The consumer, battered by the psychological scars of the COVID-19 pandemic, as well as a slump in the real estate market, lies at the heart of the economic outlook for China. Households have seen the value of their savings slide since a housing bubble burst in 2022. In turn, shoppers have been more circumspect when splashing the cash.
When Japanification becomes Chinafication
In addition to weaker consumer confidence and a troubled housing sector, debt levels are on the rise and inflation levels remain stubbornly low. Sound familiar?
For those of a certain age, Japanification is a term to fear. But, since troubles in the property market started bubbling up in 2022, the term has been increasingly applied to China. It is easy to see why, when examining the similarities between its economy of today, and the Japanese one of the 1990s, in the wake of a deflating property bubble.
So, just how similar are the two Asian economic giants? Applying Japanese economist Takatoshi Ito’s measure for the extent of Japanification evident in an economy, the answer is quite similar.
Learning from Japan’s experience
From the bursting of a real estate bubble, consumers weighed down by debt and deflationary risks, there are clear similarities between the China of now and the Japan of the 1990s. However, look again, and there are also differences.
In dealing with China’s situation, the authorities can draw on the Japanese playbook, seeing how long the healing process can take if some tough actions are delayed, and understanding what extreme measures could be needed.
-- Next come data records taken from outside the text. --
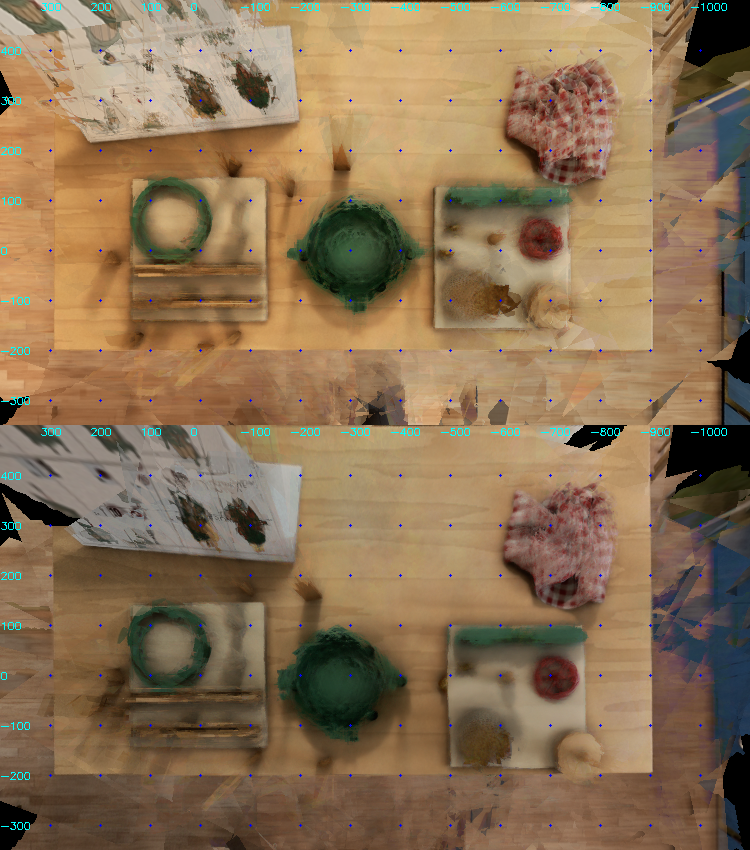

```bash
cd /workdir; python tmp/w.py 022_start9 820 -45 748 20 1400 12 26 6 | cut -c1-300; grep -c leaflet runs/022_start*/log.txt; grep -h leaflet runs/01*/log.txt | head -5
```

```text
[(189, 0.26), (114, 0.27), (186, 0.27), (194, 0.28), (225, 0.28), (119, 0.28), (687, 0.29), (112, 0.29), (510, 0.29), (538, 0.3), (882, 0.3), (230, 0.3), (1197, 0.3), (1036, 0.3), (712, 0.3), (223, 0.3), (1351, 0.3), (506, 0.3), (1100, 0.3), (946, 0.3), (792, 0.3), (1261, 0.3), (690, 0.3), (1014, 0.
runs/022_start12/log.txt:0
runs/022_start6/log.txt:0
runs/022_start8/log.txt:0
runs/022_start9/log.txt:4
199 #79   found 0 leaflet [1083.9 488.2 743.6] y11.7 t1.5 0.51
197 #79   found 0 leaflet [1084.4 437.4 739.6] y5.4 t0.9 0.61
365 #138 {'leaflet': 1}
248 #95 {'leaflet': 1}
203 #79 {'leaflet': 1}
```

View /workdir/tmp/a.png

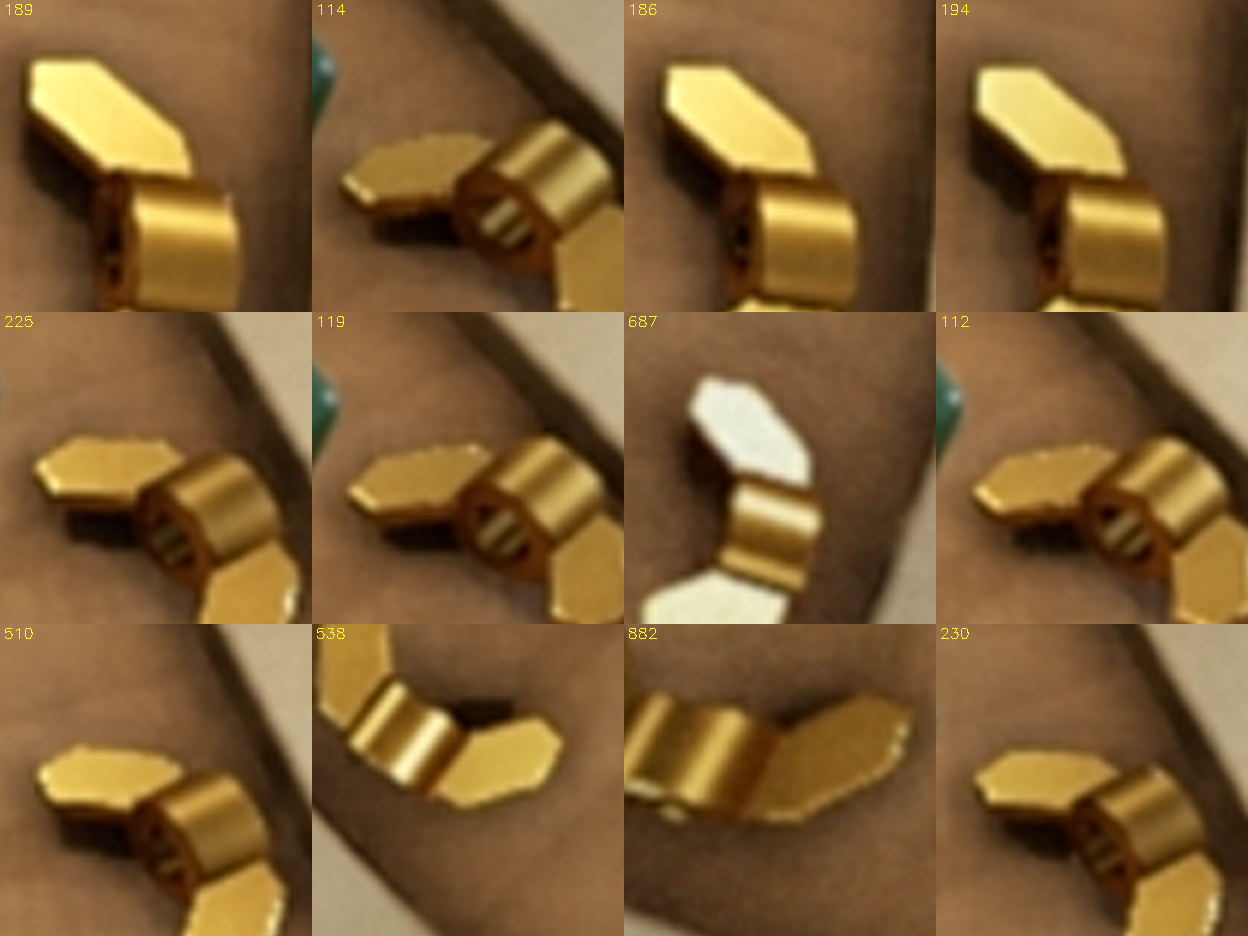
However, China’s population is ageing more quickly than was the case for Japan three decades ago. The number of people aged over 65, is expected to surge from 12% of the total in 2020 to 20% by 2032, according to United Nations’ estimates1. Furthermore, property constitutes double the share of household wealth than it did for Japan, so squeezing household budgets more strongly.
The Chinese authorities showed in October that they are very much aware of the potential costs of doing too little, too late. They highlighted that a counter-cyclical package of measures was being considered or actioned. These included recapitalising large Chinese banks, cash handouts to consumers and interventions in the real estate market. In another move designed to tackle the country’s long-term debt sustainability, an austerity drive was invoked for public servants.
Still a land of plenty investment opportunities
The return of Donald Trump to the world stage, and the uncertainty over how much his apparent penchant for trade tariffs turns into policy, could hit global growth prospects. Add in a mushrooming number of retirees and the Chinese government is under pressure to act. Demographics, in particular, cap the country’s economic growth prospects, perhaps to a figure no higher than 5%.
However, the stimulus measures and a re-orientation of the nation’s industries should create ample scope to increase exposure to China. It is the leading producer in several high-tech sectors, something that will be very hard to wrestle from it, for all the potential for an intensified trade war with the US.